For HTTPS clients, use peer. For servers requiring client certificates (mutual TLS), use require_peer.

Hostname Verification (SNI)

For clients, set the expected server hostname:

ctx.set_hostname("api.example.com");

This does two things:

  1. Sends Server Name Indication (SNI) so the server knows which certificate to present (important for virtual hosting)

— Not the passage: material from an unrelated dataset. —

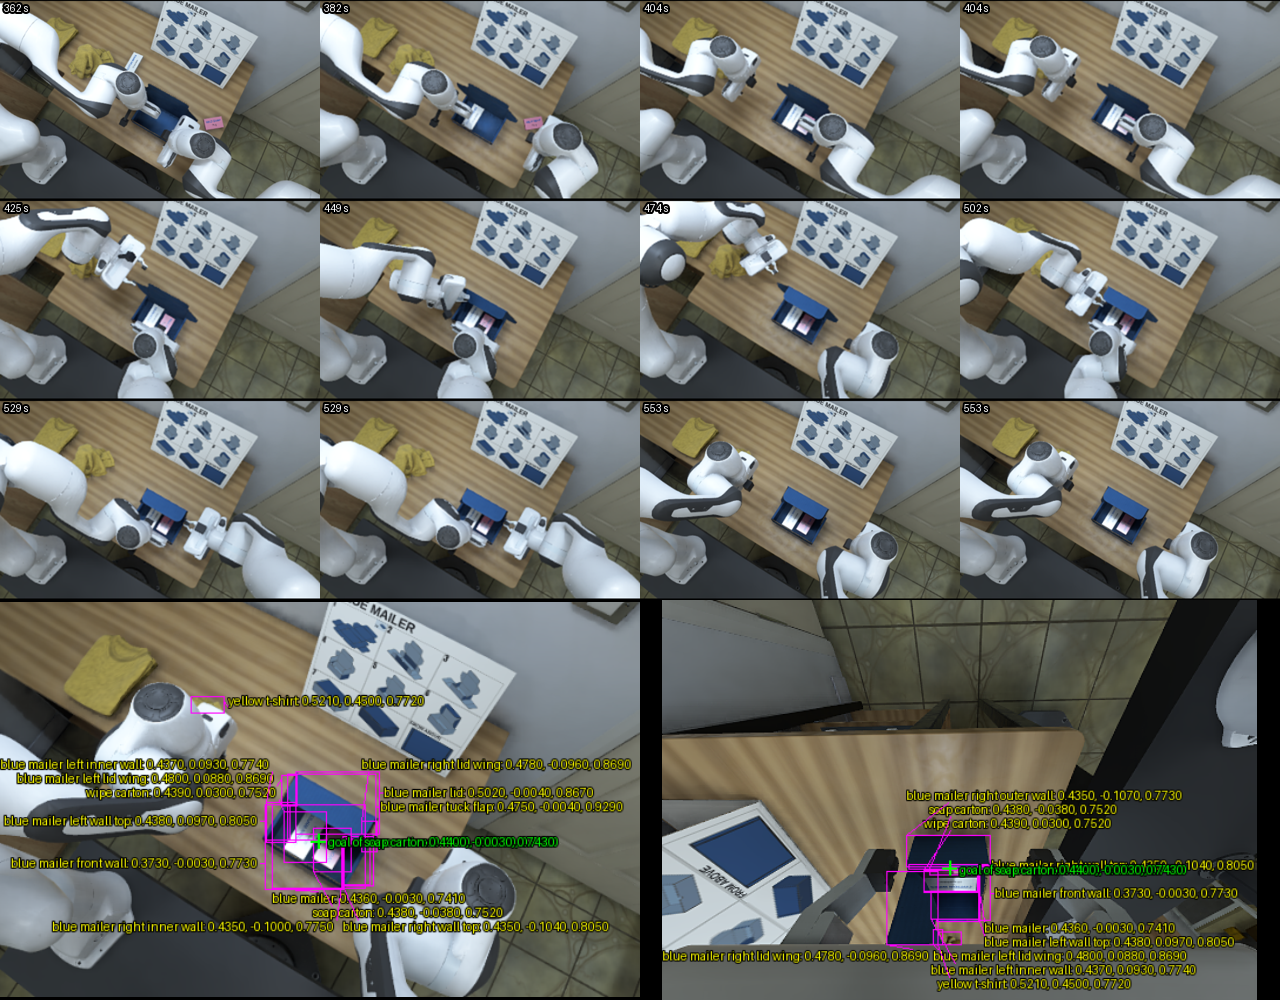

  2. Verifies the server certificate matches this hostname

Verification Depth

Limit the certificate chain depth:

ctx.set_verify_depth(10); // Max 10 intermediate certs

Custom Verification Callback

For advanced verification logic:

set_verify_callback() is not yet implemented: the template is declared but never defined, so code that instantiates it fails to link. Use set_verify_mode() with explicitly supplied trust anchors instead.

 
ctx.set_verify_callback(
    [](bool preverified, /* verify_context& */ auto& ctx) {
        // Return true to accept, false to reject
        if (!preverified)
            return false; // Reject if basic checks failed

        // Additional custom checks...
        return true;
    });

Revocation Checking

None of the revocation features below are wired up yet. CRLs (add_crl() / add_crl_file()), OCSP stapling (set_ocsp_staple() / set_require_ocsp_staple()), and set_revocation_policy() are all accepted but inert. In particular, set_require_ocsp_staple(true) does not fail the handshake when no staple is present, and soft_fail / hard_fail do not change verification behavior.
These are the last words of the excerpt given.